Arthur Lowdell

Personal information
- Full name: Arthur Edward Lowdell
- Date of birth: 7 November 1897
- Place of birth: Edmonton, England
- Date of death: 1979 (aged 81–82)
- Height: 5 ft 7+1⁄2 in (1.71 m)
- Position(s): Right half

Senior career*
- Years: Team / Apps / (Gls)
- Ton Pentre / ? / (?)
- 1921–1926: Sheffield Wednesday / 108 / (6)
- 1927–1929: Tottenham Hotspur / 90 / (0)

= Arthur Lowdell =

English footballer

Arthur Edward Lowdell (7 November 1897 – 1979) was an English footballer who played for Ton Pentre, Sheffield Wednesday and Tottenham Hotspur.

== Football career ==
Lowdell began his career at Welsh non League club Ton Pentre. In 1921 the right half joined Sheffield Wednesday and went on to make 108 appearances and score six goals.

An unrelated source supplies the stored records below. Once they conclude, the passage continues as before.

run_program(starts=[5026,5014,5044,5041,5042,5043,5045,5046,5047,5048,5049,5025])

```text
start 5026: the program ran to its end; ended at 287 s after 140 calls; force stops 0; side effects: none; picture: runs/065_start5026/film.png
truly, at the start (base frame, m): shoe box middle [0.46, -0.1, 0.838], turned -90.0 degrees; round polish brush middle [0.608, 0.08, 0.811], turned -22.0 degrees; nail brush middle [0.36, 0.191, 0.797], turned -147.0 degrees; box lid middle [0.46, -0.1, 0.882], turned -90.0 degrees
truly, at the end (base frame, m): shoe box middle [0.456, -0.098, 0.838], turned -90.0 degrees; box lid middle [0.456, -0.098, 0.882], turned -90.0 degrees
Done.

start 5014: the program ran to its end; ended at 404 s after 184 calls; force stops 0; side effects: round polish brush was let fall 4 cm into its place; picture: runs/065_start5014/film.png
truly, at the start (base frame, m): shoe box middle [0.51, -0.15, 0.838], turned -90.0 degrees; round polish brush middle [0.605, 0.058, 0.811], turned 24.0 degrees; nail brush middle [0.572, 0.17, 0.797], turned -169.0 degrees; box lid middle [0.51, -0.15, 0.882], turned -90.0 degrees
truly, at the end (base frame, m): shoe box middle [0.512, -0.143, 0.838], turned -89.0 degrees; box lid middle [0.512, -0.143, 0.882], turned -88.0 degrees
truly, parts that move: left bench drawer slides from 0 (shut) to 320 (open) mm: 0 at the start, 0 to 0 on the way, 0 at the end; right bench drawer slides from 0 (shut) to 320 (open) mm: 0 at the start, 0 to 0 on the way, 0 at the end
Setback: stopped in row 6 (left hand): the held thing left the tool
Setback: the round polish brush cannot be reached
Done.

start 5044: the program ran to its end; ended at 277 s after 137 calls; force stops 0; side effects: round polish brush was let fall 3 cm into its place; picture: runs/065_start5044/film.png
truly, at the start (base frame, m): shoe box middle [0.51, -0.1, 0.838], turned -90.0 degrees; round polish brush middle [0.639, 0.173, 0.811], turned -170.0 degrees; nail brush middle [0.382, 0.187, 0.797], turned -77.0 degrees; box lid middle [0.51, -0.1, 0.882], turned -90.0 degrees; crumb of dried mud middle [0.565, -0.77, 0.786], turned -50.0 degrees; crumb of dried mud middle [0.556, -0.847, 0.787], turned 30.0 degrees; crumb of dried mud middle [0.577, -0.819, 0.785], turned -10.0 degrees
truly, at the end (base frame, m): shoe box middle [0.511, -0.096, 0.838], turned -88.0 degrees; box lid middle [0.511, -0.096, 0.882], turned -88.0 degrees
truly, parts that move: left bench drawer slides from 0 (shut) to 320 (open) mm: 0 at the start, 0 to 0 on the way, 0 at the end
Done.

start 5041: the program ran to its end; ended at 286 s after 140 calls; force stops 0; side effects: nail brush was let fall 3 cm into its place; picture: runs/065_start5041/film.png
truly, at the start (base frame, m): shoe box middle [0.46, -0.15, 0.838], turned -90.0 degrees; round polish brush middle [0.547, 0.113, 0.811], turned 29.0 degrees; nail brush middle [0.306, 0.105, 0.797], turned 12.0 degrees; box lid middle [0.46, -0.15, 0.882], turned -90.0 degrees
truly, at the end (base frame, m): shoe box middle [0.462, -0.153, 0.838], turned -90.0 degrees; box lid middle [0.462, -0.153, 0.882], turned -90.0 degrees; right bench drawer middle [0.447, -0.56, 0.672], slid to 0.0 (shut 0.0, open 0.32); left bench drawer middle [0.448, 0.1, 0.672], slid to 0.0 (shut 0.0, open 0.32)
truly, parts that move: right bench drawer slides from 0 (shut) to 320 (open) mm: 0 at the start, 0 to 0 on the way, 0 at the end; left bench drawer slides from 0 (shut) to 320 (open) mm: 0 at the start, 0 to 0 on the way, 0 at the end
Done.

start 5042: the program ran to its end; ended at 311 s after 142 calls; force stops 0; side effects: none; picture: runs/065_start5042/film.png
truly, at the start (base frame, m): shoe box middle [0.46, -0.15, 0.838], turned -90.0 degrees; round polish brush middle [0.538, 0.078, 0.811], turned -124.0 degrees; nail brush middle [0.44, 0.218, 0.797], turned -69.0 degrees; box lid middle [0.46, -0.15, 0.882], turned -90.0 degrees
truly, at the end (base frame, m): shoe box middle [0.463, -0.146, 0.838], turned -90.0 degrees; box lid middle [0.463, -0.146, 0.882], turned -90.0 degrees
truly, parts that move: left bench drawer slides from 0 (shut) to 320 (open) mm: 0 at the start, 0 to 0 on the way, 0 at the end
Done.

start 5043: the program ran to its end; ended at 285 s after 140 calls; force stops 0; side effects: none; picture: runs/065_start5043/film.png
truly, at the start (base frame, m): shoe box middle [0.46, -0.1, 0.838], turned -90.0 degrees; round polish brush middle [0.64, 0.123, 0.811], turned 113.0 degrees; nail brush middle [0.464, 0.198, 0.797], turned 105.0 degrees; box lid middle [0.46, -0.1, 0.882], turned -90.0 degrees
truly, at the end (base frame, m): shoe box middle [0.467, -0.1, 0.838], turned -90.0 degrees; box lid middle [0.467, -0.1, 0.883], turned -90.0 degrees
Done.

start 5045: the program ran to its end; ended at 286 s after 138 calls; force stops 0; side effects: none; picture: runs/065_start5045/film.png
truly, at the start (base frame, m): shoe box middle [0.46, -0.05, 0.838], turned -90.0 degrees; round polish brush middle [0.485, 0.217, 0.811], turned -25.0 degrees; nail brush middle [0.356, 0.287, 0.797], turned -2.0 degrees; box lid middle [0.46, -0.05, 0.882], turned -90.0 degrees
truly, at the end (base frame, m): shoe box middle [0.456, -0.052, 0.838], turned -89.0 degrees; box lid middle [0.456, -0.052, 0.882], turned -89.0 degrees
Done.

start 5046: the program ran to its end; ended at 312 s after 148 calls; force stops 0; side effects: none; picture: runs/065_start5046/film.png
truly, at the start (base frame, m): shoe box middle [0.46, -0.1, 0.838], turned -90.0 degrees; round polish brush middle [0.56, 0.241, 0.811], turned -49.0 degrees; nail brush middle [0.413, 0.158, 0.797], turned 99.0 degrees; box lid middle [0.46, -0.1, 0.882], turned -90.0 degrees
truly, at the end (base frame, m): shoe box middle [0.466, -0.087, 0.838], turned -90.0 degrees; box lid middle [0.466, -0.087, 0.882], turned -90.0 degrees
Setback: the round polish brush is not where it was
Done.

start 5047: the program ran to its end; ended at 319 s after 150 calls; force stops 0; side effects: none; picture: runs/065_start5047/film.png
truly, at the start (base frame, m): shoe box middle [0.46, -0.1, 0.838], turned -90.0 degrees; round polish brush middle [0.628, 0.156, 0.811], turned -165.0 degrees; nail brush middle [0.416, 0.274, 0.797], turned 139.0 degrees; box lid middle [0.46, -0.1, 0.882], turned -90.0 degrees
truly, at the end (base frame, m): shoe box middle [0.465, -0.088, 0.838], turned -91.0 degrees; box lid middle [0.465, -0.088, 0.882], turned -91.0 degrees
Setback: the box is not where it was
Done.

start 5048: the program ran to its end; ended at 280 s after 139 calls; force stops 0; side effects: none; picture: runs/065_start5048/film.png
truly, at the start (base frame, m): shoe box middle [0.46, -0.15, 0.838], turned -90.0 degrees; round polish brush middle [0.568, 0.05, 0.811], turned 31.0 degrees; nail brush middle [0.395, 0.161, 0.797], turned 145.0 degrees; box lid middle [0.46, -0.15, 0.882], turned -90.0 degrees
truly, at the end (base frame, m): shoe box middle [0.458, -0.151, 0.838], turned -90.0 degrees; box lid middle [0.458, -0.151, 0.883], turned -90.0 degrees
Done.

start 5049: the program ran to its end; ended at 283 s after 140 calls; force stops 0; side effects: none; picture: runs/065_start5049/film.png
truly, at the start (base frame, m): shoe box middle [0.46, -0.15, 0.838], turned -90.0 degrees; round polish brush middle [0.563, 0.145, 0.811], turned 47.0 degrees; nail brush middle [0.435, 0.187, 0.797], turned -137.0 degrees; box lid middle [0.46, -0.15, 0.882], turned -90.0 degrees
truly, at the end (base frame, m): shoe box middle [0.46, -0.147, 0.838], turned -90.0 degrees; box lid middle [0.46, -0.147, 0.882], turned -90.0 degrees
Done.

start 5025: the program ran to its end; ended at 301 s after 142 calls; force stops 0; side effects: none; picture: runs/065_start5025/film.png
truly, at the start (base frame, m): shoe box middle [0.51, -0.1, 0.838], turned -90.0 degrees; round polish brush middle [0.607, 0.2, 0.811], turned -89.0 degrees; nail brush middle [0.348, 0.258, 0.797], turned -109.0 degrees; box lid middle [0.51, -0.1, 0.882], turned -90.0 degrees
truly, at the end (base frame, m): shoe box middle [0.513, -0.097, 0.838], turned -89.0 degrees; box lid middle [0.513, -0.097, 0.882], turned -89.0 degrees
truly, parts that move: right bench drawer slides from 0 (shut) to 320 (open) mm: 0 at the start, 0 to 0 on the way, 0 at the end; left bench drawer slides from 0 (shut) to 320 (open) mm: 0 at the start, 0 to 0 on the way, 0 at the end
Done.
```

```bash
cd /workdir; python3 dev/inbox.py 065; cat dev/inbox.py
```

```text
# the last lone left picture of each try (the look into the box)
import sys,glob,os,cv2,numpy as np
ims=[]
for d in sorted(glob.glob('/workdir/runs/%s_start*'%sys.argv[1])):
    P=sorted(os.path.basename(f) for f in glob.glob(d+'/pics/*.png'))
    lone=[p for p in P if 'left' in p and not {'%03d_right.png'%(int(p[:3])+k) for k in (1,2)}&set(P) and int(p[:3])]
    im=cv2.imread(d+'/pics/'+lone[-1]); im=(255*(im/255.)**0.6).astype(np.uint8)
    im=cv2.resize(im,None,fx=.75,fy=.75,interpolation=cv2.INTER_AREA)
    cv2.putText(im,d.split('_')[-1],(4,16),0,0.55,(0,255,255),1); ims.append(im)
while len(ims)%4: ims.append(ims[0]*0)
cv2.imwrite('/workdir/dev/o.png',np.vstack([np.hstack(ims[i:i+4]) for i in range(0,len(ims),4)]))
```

Lowdell joined Tottenham Hotspur in the summer of 1927. He made his debut at White Hart Lane against Birmingham City on 27 August 1927. Lowdell featured in 90 matches in all competitions for the Lilywhites and was made captain of the club in 1928–29.

== After football ==
Lowdell spent the later years of his life living at Canvey Island, Essex.